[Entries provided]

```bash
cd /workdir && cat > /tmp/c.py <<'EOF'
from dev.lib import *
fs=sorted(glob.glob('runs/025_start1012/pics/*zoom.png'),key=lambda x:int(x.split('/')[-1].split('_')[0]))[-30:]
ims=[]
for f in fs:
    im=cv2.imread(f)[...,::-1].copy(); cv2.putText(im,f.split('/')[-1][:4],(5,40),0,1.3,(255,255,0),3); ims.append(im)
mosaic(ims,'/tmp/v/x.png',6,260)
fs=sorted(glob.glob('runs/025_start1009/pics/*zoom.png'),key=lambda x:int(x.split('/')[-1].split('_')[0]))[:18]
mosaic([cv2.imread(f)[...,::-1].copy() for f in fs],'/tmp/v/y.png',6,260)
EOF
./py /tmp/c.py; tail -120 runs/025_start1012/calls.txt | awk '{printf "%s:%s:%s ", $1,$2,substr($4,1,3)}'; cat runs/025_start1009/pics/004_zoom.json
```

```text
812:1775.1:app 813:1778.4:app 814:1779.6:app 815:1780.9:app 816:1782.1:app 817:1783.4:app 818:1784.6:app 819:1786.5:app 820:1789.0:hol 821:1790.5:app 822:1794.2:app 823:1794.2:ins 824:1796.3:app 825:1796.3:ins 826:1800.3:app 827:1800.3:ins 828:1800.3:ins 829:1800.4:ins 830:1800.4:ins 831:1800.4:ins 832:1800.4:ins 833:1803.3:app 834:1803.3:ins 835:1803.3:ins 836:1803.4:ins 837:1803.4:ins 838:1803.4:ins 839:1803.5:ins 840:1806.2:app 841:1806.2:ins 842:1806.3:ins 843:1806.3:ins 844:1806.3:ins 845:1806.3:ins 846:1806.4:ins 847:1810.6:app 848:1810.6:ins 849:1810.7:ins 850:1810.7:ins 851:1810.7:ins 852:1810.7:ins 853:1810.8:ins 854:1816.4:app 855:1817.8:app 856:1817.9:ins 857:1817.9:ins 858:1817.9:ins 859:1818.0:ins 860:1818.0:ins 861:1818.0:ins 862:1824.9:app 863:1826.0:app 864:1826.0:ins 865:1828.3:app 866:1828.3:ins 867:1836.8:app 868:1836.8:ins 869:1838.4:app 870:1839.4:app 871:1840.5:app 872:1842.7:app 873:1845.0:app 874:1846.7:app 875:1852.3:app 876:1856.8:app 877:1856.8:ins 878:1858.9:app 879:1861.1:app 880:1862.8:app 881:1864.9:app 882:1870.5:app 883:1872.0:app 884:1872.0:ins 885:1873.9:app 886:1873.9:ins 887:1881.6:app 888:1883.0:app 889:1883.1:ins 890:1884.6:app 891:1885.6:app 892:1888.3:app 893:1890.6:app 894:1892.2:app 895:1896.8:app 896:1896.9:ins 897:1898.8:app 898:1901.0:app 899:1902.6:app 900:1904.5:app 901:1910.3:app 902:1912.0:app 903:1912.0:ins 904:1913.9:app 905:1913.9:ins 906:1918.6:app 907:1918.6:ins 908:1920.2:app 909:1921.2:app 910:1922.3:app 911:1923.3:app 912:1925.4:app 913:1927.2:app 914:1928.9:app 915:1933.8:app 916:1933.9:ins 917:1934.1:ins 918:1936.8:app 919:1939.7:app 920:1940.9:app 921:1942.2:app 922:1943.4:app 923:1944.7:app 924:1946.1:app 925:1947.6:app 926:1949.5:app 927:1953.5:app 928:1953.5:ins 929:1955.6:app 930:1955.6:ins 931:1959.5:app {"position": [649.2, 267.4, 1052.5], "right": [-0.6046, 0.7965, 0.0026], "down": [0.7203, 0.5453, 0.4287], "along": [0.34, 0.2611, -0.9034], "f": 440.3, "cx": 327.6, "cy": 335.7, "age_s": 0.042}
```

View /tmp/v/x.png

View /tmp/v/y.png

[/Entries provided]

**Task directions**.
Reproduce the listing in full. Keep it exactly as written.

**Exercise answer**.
```bash
cd /workdir && cat > /tmp/c.py <<'EOF'
from dev.lib import *
fs=sorted(glob.glob('runs/025_start1012/pics/*zoom.png'),key=lambda x:int(x.split('/')[-1].split('_')[0]))[-30:]
ims=[]
for f in fs:
    im=cv2.imread(f)[...,::-1].copy(); cv2.putText(im,f.split('/')[-1][:4],(5,40),0,1.3,(255,255,0),3); ims.append(im)
mosaic(ims,'/tmp/v/x.png',6,260)
fs=sorted(glob.glob('runs/025_start1009/pics/*zoom.png'),key=lambda x:int(x.split('/')[-1].split('_')[0]))[:18]
mosaic([cv2.imread(f)[...,::-1].copy() for f in fs],'/tmp/v/y.png',6,260)
EOF
./py /tmp/c.py; tail -120 runs/025_start1012/calls.txt | awk '{printf "%s:%s:%s ", $1,$2,substr($4,1,3)}'; cat runs/025_start1009/pics/004_zoom.json
```

```text
812:1775.1:app 813:1778.4:app 814:1779.6:app 815:1780.9:app 816:1782.1:app 817:1783.4:app 818:1784.6:app 819:1786.5:app 820:1789.0:hol 821:1790.5:app 822:1794.2:app 823:1794.2:ins 824:1796.3:app 825:1796.3:ins 826:1800.3:app 827:1800.3:ins 828:1800.3:ins 829:1800.4:ins 830:1800.4:ins 831:1800.4:ins 832:1800.4:ins 833:1803.3:app 834:1803.3:ins 835:1803.3:ins 836:1803.4:ins 837:1803.4:ins 838:1803.4:ins 839:1803.5:ins 840:1806.2:app 841:1806.2:ins 842:1806.3:ins 843:1806.3:ins 844:1806.3:ins 845:1806.3:ins 846:1806.4:ins 847:1810.6:app 848:1810.6:ins 849:1810.7:ins 850:1810.7:ins 851:1810.7:ins 852:1810.7:ins 853:1810.8:ins 854:1816.4:app 855:1817.8:app 856:1817.9:ins 857:1817.9:ins 858:1817.9:ins 859:1818.0:ins 860:1818.0:ins 861:1818.0:ins 862:1824.9:app 863:1826.0:app 864:1826.0:ins 865:1828.3:app 866:1828.3:ins 867:1836.8:app 868:1836.8:ins 869:1838.4:app 870:1839.4:app 871:1840.5:app 872:1842.7:app 873:1845.0:app 874:1846.7:app 875:1852.3:app 876:1856.8:app 877:1856.8:ins 878:1858.9:app 879:1861.1:app 880:1862.8:app 881:1864.9:app 882:1870.5:app 883:1872.0:app 884:1872.0:ins 885:1873.9:app 886:1873.9:ins 887:1881.6:app 888:1883.0:app 889:1883.1:ins 890:1884.6:app 891:1885.6:app 892:1888.3:app 893:1890.6:app 894:1892.2:app 895:1896.8:app 896:1896.9:ins 897:1898.8:app 898:1901.0:app 899:1902.6:app 900:1904.5:app 901:1910.3:app 902:1912.0:app 903:1912.0:ins 904:1913.9:app 905:1913.9:ins 906:1918.6:app 907:1918.6:ins 908:1920.2:app 909:1921.2:app 910:1922.3:app 911:1923.3:app 912:1925.4:app 913:1927.2:app 914:1928.9:app 915:1933.8:app 916:1933.9:ins 917:1934.1:ins 918:1936.8:app 919:1939.7:app 920:1940.9:app 921:1942.2:app 922:1943.4:app 923:1944.7:app 924:1946.1:app 925:1947.6:app 926:1949.5:app 927:1953.5:app 928:1953.5:ins 929:1955.6:app 930:1955.6:ins 931:1959.5:app {"position": [649.2, 267.4, 1052.5], "right": [-0.6046, 0.7965, 0.0026], "down": [0.7203, 0.5453, 0.4287], "along": [0.34, 0.2611, -0.9034], "f": 440.3, "cx": 327.6, "cy": 335.7, "age_s": 0.042}
```

View /tmp/v/x.png

View /tmp/v/y.png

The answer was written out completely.